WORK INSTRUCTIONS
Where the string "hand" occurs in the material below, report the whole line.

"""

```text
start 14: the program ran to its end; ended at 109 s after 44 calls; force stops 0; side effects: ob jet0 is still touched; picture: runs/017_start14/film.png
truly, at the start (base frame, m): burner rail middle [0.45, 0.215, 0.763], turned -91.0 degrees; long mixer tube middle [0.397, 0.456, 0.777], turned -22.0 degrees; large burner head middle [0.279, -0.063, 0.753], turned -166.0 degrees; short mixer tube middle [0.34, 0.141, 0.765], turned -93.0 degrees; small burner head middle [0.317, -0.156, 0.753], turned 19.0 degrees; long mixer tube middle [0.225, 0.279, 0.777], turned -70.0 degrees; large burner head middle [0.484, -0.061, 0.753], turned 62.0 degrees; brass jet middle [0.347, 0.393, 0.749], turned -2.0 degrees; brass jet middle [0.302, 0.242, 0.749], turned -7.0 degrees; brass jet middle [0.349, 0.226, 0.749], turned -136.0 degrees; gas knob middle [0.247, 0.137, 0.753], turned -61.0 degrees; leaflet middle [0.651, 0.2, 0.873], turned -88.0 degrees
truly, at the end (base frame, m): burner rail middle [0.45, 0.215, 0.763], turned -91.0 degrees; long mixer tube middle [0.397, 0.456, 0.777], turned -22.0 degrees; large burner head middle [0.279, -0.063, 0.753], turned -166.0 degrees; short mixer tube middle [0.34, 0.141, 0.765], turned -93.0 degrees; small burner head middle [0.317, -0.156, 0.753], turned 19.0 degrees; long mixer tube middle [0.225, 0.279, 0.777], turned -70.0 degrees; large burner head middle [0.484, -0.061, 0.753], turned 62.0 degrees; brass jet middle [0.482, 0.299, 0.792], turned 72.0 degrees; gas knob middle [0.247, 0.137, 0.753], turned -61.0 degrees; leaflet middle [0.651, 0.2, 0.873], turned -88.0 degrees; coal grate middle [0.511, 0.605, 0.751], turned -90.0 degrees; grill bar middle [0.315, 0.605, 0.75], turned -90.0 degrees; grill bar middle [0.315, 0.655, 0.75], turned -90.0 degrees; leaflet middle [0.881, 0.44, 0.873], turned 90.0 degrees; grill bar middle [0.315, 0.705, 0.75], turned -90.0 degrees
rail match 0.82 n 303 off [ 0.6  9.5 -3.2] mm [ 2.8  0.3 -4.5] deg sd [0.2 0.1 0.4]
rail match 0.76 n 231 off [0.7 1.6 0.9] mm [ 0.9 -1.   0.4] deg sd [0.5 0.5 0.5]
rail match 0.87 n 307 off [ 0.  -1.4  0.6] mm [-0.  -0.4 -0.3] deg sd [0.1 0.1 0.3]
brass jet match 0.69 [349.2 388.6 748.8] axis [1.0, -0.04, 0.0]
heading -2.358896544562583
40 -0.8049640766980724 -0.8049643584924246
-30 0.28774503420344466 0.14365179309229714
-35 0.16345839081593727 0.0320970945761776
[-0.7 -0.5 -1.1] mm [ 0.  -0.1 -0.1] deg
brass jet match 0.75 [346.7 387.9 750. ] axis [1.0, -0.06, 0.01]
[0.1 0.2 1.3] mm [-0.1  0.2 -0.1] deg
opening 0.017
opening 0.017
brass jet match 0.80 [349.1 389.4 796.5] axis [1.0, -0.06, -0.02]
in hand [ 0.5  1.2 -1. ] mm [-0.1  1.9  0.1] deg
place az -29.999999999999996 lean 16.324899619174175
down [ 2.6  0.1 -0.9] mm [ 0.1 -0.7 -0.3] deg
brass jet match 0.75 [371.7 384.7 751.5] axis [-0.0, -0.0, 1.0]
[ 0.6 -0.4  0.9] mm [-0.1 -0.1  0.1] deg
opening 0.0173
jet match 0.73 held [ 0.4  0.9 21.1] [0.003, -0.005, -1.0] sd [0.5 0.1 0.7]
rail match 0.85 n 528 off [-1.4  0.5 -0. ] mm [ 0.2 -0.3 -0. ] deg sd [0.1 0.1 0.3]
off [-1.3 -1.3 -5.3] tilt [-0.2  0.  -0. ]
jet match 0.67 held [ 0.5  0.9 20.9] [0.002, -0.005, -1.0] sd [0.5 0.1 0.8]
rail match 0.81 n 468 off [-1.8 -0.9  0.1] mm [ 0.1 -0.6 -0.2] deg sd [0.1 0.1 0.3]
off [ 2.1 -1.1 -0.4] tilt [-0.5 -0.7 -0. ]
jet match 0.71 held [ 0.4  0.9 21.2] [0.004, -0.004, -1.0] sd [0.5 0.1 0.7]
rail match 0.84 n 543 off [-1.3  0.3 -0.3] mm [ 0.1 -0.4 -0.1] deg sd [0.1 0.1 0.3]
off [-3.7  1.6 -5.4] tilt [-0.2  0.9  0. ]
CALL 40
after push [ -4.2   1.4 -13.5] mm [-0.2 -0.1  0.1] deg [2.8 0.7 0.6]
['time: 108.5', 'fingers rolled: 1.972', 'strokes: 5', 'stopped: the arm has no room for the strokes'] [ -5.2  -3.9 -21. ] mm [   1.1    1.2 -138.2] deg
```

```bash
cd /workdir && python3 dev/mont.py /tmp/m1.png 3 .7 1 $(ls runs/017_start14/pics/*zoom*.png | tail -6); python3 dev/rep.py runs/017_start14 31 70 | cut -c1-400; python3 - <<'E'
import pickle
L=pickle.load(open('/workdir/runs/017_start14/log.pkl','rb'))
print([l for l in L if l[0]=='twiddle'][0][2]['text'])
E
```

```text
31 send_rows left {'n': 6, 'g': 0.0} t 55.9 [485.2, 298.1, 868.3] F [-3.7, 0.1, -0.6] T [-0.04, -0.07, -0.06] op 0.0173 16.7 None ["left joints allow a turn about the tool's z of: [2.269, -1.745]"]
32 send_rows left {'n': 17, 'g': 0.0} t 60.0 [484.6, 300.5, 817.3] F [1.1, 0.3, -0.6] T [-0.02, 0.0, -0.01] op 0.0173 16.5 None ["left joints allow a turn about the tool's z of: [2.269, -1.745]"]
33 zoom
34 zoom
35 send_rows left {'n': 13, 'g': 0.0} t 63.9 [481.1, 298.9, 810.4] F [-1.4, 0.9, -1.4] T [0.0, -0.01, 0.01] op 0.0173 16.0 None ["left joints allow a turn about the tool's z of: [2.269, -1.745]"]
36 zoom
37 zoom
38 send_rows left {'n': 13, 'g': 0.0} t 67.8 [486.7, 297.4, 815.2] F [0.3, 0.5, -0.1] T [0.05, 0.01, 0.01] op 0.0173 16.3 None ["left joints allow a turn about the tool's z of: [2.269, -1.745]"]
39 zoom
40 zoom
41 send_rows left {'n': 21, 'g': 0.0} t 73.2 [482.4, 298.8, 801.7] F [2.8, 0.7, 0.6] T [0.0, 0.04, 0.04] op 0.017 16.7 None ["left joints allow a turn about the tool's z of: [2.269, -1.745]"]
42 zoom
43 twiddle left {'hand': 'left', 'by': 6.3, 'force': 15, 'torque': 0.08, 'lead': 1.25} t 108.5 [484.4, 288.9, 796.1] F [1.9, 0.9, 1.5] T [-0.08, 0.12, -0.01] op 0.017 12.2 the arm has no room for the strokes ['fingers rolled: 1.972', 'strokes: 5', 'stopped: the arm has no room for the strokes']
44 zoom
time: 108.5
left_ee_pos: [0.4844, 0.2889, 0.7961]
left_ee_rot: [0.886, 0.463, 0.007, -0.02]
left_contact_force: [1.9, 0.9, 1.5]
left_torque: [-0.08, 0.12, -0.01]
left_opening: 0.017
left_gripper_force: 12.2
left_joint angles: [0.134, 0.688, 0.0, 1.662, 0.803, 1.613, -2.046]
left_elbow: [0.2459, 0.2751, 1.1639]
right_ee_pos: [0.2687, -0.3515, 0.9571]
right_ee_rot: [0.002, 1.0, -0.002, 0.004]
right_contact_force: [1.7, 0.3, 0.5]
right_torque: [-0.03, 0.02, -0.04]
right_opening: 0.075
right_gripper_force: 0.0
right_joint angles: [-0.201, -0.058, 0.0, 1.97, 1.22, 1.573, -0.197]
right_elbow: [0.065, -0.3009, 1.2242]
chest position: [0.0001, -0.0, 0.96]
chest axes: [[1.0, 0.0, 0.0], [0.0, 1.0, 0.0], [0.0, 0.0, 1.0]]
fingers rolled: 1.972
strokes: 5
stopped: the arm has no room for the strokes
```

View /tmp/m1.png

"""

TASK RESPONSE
in hand [ 0.5  1.2 -1. ] mm [-0.1  1.9  0.1] deg
43 twiddle left {'hand': 'left', 'by': 6.3, 'force': 15, 'torque': 0.08, 'lead': 1.25} t 108.5 [484.4, 288.9, 796.1] F [1.9, 0.9, 1.5] T [-0.08, 0.12, -0.01] op 0.017 12.2 the arm has no room for the strokes ['fingers rolled: 1.972', 'strokes: 5', 'stopped: the arm has no room for the strokes']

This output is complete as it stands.